The positive things again border on the stereotypes I mention in the book 'craic' has become almost as clichid a term as 'begorrah'. But I think that compared to puritan societies, and I'm thinking here more of the States, [I dislike] the sheer difficulty such societies have with having fun. The Americans now all go to bed at 9.30 having had a single small, dry sherry! he laughs.
It's very nice to be in a society which has a capacity for enjoyment. And also, on the whole, it is pretty non-censorious, he continues. One of the incongruous things about Ireland is that although morality and religious authority and spiritual authoritarianism have wreaked so much havoc, and still are doing so, there is a gap, it seems to me, between that and the popular culture, as there is in Ireland so often a gap between the official and the popular.
And what about the downside?
Perhaps the more claustrophobic nature of society. Being a semi-outsider you can avoid some of that, but I have Irish friends who have read the book and said, 'why didn't you really put the boot in. It's far too polite'.

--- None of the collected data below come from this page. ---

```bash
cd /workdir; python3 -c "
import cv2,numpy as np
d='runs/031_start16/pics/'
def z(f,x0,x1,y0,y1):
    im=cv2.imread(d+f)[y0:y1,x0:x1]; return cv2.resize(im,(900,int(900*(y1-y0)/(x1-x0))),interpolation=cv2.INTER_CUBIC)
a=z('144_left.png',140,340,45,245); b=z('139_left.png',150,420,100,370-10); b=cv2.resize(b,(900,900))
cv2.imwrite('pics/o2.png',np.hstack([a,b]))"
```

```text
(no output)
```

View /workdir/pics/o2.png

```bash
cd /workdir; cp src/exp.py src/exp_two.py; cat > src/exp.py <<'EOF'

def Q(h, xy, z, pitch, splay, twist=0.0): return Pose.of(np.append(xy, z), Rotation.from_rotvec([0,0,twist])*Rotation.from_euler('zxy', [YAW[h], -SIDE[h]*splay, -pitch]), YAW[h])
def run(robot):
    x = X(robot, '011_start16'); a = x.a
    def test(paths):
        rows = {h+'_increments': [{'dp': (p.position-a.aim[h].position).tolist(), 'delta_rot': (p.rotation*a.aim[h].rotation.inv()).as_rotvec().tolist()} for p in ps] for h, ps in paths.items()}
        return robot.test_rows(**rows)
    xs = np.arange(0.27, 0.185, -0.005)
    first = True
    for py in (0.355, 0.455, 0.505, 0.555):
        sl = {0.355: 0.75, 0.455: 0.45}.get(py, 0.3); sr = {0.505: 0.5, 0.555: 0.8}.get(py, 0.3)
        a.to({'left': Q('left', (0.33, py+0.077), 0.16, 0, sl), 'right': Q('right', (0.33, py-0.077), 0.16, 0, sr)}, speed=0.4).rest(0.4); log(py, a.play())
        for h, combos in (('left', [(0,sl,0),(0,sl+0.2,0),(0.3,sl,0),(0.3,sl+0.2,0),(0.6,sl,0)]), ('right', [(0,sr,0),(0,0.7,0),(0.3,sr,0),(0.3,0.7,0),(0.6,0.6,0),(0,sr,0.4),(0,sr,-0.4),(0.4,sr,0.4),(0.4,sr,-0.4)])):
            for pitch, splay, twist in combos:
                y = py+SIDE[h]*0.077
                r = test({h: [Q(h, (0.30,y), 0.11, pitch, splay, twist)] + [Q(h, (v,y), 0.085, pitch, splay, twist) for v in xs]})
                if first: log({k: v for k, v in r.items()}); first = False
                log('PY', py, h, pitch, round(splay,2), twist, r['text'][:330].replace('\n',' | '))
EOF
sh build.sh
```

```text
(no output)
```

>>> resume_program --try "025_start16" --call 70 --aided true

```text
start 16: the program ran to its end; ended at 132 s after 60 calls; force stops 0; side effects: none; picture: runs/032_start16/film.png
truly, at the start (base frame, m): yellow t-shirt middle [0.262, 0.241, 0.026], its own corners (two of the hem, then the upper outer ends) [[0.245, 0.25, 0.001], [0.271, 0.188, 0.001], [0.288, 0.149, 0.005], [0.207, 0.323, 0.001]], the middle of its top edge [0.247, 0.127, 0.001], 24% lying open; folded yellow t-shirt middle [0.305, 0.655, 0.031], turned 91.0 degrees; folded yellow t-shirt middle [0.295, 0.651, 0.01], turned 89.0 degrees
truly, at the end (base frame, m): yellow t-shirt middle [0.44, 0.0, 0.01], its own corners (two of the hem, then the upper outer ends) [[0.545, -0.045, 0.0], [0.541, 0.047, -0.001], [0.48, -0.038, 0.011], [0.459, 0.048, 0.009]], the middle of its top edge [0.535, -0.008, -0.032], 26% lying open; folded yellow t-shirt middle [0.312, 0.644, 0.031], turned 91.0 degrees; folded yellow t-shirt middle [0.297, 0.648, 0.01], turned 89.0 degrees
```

Another area where Eagleton certainly does not put the boot in, is in his presentation of the northern conflict. For a man of his ardently-held political beliefs, it is extremely even-handed.
Oh, hopelessly balanced, I would say, he interjects laughing. I have some of the same feelings myself, but I did feel some responsibility to set out the opposing argument for someone who was coming in new to this, not least because if one's own view came across too strongly one could rightly be accused of bias.
He also points out that he has addressed this issue in much more opinionated fashion elsewhere. One of the qualifications he includes in the introduction to The Truth About The Irish, though, is that in this context 'Ireland' is taken to mean only the Republic of Ireland. Would he have any plans to write anything similar about the north?
I don't think so. Politically perhaps; culturally no. It's a kind of no-win situation at this stage. If you don't write about the north, you could rightly be accused of exclusion; if you do, you could be accused, in this context, of over-stressing the similarities between it and the Republic. Perhaps I took the coward's way out.
Ultimately, then, how would the book's author like The Truth About The Irish to be regarded?
I think the Irish rightly object to the way they've been romanticised and idealised, he responds. And I object to that in the book myself. But now we'll see . . . if they can take a bit of criticism (laughs). I hope the book is both critical and approving. I just tried to write what I saw and what I felt. I'll leave the overall effect to the reader."
The Truth About The Irish by Terry Eagleton is published by New Island Books, priced # 6.99.